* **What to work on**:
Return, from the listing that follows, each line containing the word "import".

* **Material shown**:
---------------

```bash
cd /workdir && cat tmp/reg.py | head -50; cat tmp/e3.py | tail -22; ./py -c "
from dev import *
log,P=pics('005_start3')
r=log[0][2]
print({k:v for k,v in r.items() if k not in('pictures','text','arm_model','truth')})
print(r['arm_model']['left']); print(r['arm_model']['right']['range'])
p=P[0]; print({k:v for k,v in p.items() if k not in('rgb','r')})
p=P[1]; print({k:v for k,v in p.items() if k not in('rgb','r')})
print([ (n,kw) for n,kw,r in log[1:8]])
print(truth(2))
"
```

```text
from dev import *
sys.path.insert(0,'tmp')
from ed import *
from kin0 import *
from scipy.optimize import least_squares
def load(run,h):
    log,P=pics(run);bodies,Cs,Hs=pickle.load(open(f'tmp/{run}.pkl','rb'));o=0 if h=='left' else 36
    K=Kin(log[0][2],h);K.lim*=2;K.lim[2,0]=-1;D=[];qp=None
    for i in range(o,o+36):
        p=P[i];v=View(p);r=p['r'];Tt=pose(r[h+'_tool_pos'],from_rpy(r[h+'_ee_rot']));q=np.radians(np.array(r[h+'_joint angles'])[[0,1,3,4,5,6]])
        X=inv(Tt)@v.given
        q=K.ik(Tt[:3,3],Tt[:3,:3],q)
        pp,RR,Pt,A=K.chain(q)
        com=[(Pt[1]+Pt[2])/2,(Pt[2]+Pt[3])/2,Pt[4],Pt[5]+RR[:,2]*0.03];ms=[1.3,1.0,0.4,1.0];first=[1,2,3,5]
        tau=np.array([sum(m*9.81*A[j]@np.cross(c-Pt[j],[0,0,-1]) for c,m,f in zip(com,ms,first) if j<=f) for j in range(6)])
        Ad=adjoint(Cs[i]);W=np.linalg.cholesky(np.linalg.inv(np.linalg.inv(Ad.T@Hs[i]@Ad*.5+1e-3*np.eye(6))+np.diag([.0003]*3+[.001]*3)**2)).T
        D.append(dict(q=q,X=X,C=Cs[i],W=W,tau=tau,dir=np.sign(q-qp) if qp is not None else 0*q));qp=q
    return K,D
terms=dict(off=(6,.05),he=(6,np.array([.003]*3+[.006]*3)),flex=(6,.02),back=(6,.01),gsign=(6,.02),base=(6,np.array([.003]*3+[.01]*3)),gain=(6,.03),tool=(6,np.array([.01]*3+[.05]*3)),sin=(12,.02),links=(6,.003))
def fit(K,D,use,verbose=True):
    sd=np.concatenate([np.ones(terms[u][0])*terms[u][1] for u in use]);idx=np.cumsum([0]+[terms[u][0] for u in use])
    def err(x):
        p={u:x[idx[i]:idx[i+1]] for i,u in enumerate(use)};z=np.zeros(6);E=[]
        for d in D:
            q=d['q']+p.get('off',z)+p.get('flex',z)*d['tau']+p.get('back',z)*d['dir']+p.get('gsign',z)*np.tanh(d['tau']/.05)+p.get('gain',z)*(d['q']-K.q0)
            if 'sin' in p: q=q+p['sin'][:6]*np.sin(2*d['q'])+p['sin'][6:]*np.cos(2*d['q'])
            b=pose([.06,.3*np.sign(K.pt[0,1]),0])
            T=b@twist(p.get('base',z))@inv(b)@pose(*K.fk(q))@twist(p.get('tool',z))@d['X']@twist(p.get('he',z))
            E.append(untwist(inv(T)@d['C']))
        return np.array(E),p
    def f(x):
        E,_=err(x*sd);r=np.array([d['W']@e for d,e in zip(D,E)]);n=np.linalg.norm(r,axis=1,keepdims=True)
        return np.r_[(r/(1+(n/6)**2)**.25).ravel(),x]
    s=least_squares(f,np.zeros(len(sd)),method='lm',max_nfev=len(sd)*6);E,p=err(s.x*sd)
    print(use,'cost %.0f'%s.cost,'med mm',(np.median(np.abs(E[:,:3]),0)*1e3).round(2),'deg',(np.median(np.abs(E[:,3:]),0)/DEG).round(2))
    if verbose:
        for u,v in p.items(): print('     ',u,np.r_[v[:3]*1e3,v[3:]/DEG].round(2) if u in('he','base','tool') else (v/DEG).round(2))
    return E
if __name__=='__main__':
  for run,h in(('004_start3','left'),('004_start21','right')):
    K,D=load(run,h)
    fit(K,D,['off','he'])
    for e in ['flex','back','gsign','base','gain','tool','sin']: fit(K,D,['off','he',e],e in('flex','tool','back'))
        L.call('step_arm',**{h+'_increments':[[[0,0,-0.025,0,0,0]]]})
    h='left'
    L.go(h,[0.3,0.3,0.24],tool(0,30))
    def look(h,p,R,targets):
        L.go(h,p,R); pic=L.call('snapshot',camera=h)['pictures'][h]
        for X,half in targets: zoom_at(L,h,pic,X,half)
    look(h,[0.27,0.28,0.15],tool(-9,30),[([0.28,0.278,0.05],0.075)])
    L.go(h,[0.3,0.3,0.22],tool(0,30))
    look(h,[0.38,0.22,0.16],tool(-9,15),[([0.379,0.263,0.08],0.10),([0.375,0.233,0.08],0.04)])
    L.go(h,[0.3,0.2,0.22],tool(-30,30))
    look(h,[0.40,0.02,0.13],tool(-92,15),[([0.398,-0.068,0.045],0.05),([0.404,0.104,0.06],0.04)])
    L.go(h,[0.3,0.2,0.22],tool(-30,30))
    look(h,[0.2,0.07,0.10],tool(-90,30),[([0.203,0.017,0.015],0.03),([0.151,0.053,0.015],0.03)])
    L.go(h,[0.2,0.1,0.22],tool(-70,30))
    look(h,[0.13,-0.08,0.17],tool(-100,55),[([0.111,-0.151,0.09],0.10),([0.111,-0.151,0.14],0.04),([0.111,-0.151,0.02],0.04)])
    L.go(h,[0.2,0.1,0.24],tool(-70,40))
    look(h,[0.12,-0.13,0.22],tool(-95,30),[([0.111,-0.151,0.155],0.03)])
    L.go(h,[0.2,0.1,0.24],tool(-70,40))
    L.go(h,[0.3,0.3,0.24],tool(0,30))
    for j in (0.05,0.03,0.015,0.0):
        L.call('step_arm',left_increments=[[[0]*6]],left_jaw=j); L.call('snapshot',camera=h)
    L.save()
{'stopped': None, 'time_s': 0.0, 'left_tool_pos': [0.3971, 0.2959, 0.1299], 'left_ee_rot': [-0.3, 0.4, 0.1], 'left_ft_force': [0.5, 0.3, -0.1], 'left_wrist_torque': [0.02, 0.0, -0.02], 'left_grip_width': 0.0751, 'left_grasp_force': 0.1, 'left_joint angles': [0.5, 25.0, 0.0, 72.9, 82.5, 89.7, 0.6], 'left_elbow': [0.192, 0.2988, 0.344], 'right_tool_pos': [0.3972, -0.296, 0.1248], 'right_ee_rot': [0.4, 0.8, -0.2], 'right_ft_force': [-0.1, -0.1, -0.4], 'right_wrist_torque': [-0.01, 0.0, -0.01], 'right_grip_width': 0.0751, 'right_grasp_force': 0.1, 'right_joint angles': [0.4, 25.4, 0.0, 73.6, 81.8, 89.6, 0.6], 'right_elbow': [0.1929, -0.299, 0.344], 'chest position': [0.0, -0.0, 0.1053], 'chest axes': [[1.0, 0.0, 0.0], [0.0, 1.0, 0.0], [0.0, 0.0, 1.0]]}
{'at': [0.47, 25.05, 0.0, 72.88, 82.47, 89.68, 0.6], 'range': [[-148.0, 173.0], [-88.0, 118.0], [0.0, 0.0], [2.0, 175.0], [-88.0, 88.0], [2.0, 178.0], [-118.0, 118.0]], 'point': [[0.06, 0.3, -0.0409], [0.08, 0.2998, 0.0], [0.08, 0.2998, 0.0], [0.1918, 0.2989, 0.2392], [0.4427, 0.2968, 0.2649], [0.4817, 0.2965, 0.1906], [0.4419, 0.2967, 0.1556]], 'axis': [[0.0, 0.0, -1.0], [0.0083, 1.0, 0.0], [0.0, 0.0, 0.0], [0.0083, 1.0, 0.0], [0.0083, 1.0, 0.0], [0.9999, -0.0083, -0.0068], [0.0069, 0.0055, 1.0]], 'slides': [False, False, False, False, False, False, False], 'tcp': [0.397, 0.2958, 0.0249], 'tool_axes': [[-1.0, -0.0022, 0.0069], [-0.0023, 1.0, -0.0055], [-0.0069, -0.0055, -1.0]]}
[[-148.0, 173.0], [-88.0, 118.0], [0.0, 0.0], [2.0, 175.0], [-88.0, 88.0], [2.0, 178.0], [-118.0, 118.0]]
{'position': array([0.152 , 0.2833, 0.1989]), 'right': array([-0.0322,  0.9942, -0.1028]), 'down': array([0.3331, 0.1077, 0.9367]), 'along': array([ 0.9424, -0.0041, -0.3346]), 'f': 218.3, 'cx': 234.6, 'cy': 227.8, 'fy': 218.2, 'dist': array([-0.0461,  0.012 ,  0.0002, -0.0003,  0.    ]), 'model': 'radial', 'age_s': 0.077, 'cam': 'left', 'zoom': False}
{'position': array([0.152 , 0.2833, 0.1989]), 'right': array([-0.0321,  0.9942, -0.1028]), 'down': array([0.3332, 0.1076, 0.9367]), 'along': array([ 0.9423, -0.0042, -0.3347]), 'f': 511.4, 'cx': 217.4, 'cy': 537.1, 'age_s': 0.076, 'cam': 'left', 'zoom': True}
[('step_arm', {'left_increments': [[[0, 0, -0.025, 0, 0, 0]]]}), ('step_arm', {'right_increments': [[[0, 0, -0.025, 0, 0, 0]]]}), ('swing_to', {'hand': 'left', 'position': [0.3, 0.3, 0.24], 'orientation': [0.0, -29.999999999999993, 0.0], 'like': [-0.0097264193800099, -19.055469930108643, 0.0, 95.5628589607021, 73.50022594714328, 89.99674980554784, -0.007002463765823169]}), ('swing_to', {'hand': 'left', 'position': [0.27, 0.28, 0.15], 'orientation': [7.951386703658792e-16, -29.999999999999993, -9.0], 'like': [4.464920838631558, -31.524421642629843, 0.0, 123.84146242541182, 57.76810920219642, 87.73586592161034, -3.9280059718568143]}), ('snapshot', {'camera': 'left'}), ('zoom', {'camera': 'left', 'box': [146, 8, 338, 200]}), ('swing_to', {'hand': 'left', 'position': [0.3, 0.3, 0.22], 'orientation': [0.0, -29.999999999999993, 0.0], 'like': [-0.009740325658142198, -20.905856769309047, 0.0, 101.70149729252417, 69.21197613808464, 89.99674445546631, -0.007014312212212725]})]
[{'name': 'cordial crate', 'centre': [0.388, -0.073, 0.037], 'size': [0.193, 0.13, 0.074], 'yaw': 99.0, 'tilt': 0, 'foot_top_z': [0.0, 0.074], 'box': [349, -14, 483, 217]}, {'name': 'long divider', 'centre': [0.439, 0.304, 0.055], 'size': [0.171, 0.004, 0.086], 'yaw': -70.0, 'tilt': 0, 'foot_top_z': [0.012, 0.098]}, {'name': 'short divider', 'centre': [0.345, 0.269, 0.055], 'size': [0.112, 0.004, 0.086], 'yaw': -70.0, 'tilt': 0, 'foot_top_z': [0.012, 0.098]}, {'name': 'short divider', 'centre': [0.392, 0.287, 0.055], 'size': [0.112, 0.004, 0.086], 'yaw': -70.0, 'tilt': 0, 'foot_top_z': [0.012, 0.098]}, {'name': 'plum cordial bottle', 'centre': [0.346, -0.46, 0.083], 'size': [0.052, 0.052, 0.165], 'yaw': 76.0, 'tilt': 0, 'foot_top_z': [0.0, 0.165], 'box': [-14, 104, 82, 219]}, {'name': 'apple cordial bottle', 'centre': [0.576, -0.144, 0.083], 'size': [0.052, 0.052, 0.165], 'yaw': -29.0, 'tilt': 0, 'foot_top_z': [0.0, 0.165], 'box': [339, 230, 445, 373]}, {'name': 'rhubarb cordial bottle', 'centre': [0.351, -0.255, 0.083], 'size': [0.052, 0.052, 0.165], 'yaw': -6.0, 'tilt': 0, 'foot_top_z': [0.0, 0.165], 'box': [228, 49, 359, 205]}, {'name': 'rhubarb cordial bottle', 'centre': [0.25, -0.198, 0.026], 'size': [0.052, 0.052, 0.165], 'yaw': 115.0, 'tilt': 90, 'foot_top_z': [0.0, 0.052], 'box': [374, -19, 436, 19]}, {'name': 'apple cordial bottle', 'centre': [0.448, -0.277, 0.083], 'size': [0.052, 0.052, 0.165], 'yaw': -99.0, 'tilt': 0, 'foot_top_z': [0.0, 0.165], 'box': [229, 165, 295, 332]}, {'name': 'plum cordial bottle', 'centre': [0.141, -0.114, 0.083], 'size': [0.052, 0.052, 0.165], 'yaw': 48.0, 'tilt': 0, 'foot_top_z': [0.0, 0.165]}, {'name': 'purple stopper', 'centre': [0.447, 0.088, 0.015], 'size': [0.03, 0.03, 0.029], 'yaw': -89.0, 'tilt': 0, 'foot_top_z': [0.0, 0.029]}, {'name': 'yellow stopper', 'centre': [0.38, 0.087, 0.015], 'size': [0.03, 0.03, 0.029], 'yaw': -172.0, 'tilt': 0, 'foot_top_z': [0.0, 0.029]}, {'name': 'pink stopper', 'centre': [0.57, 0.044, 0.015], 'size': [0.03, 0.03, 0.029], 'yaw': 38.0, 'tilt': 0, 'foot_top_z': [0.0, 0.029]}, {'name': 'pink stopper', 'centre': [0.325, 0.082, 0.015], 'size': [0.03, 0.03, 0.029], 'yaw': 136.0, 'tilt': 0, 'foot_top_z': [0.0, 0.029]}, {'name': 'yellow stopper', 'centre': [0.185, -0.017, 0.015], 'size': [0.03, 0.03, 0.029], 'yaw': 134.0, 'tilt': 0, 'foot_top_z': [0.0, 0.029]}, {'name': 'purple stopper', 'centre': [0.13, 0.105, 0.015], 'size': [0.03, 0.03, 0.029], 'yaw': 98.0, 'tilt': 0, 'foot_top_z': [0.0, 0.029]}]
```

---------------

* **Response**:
from dev import *
from dev import *
from ed import *
from kin0 import *
from scipy.optimize import least_squares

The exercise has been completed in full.